Continuous Fair SMOTE -- Fairness-Aware Stream Learning from Imbalanced Data
This addresses fairness and class imbalance issues in evolving data streams for applications like online decision-making, though it is incremental as it builds on existing SMOTE methods.
The authors tackled the problem of ensuring fairness and handling class imbalance in online machine learning data streams by proposing CFSMOTE, a fairness-aware variant of SMOTE. The result showed significant improvements in group fairness metrics compared to vanilla C-SMOTE while maintaining competitive performance.
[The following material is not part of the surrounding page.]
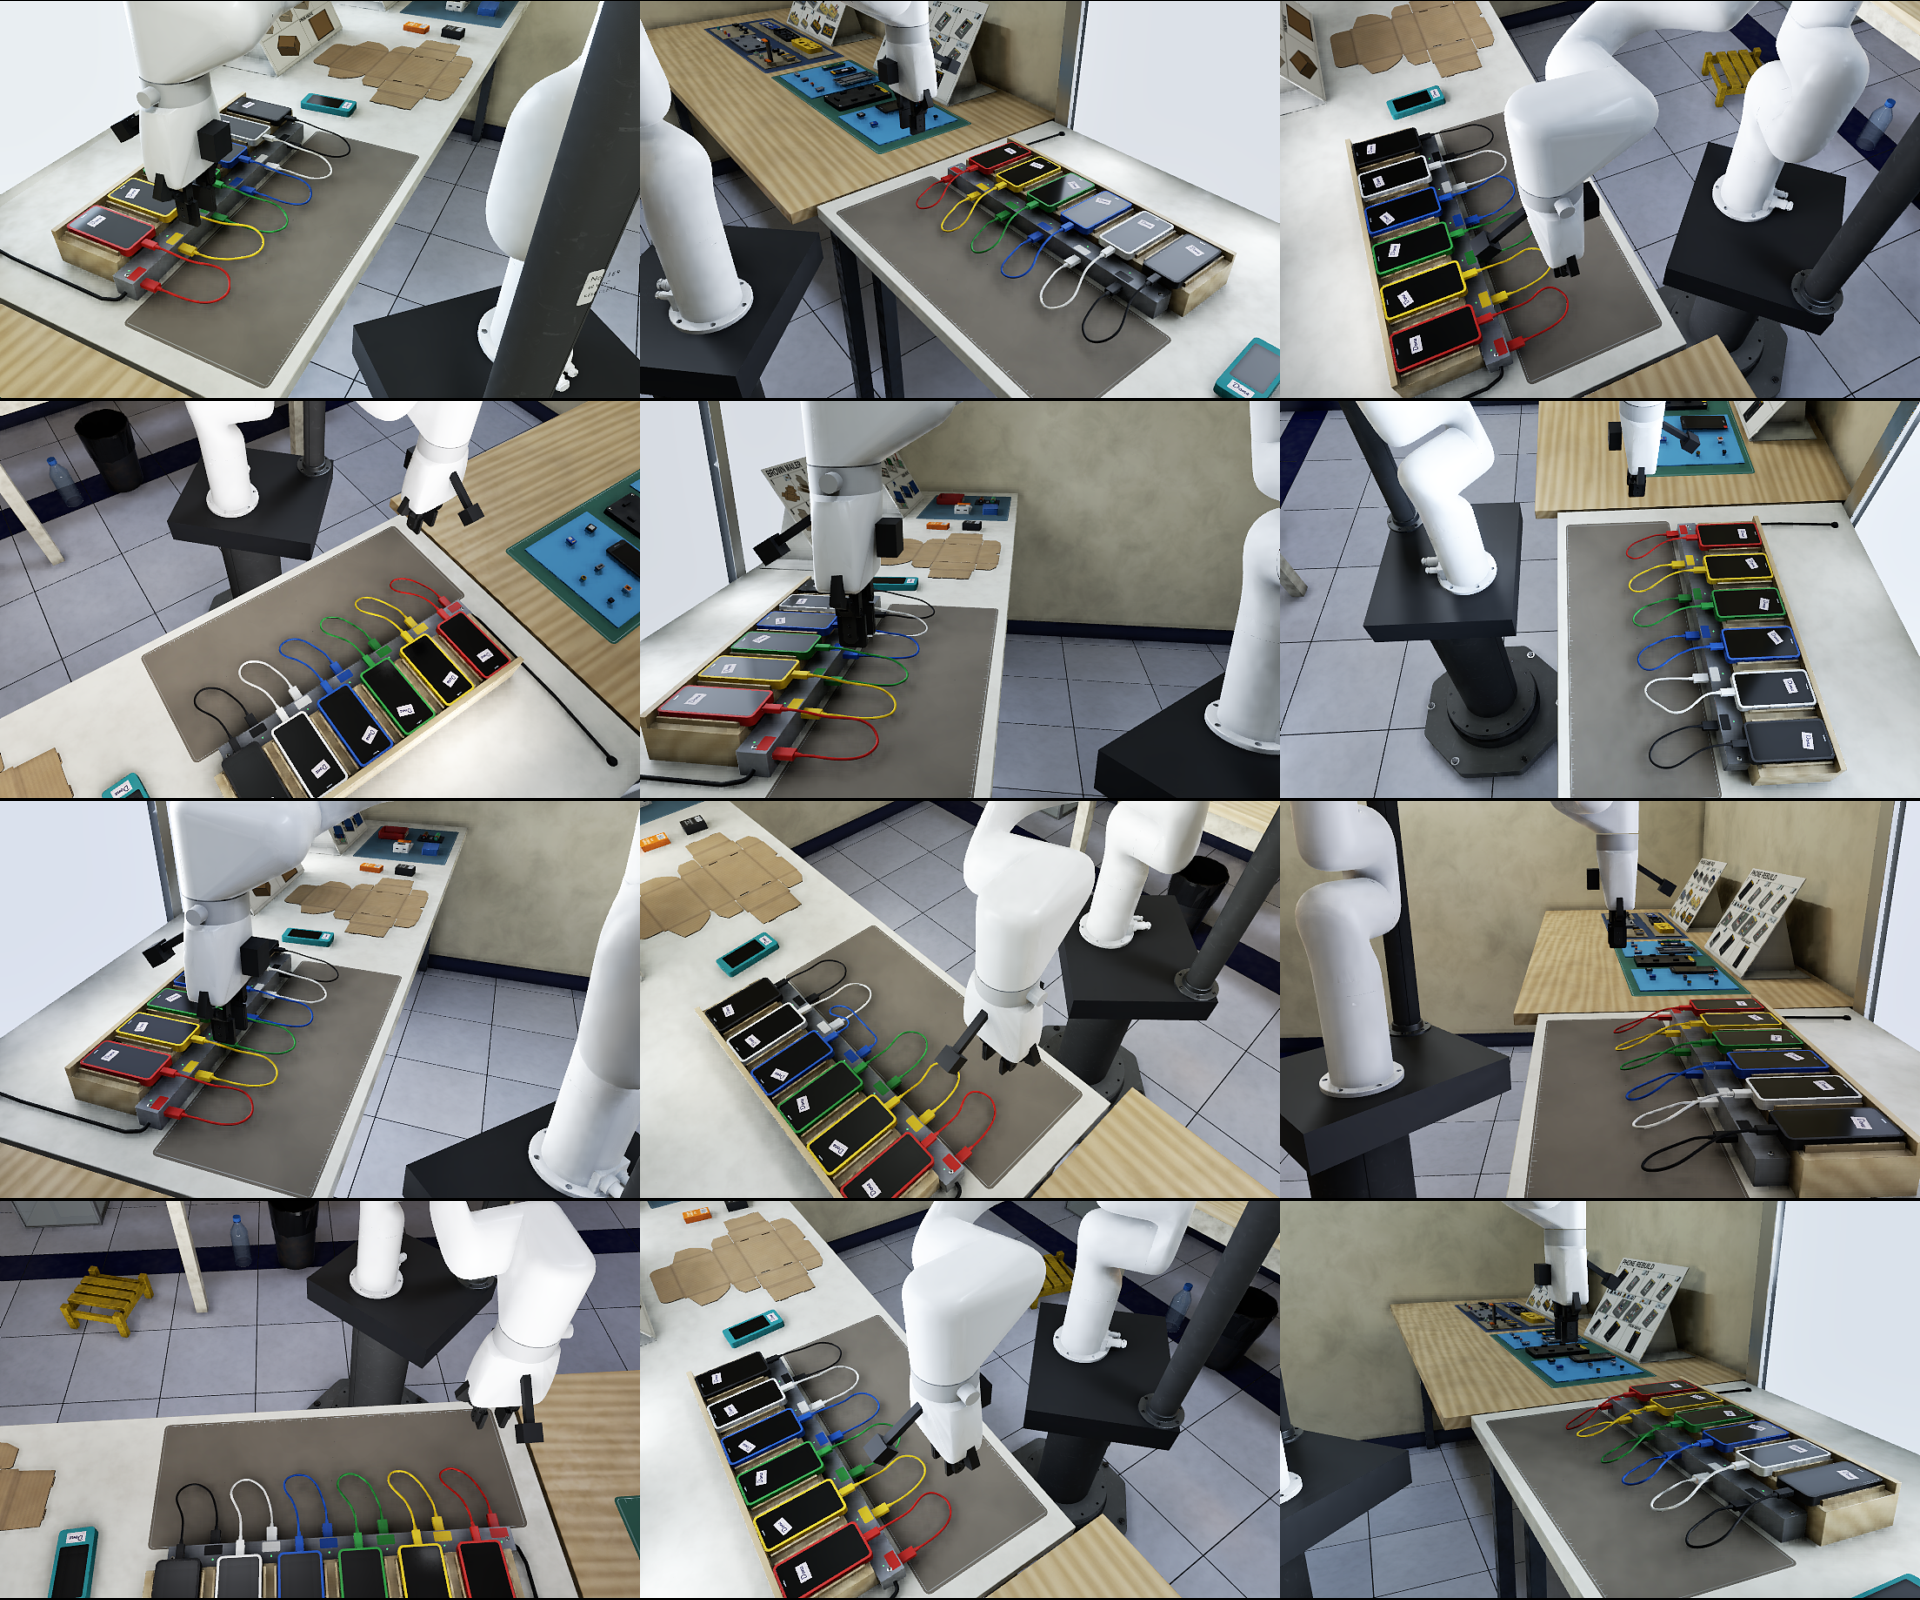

As machine learning is increasingly applied in an online fashion to deal with evolving data streams, the fairness of these algorithms is a matter of growing ethical and legal concern. In many use cases, class imbalance in the data also needs to be dealt with to ensure predictive performance. Current fairness-aware stream learners typically attempt to solve these issues through in- or post-processing by focusing on optimizing one specific discrimination metric, addressing class imbalance in a separate processing step. While C-SMOTE is a highly effective model-agnostic pre-processing approach to mitigate class imbalance, as a side effect of this method, algorithmic bias is often introduced. Therefore, we propose CFSMOTE - a fairness-aware, continuous SMOTE variant - as a pre-processing approach to simultaneously address the class imbalance and fairness concerns by employing situation testing and balancing fairness-relevant groups during oversampling. Unlike other fairness-aware stream learners, CFSMOTE is not optimizing for only one specific fairness metric, therefore avoiding potentially problematic trade-offs. Our experiments show significant improvement on several common group fairness metrics in comparison to vanilla C-SMOTE while maintaining competitive performance, also in comparison to other fairness-aware algorithms.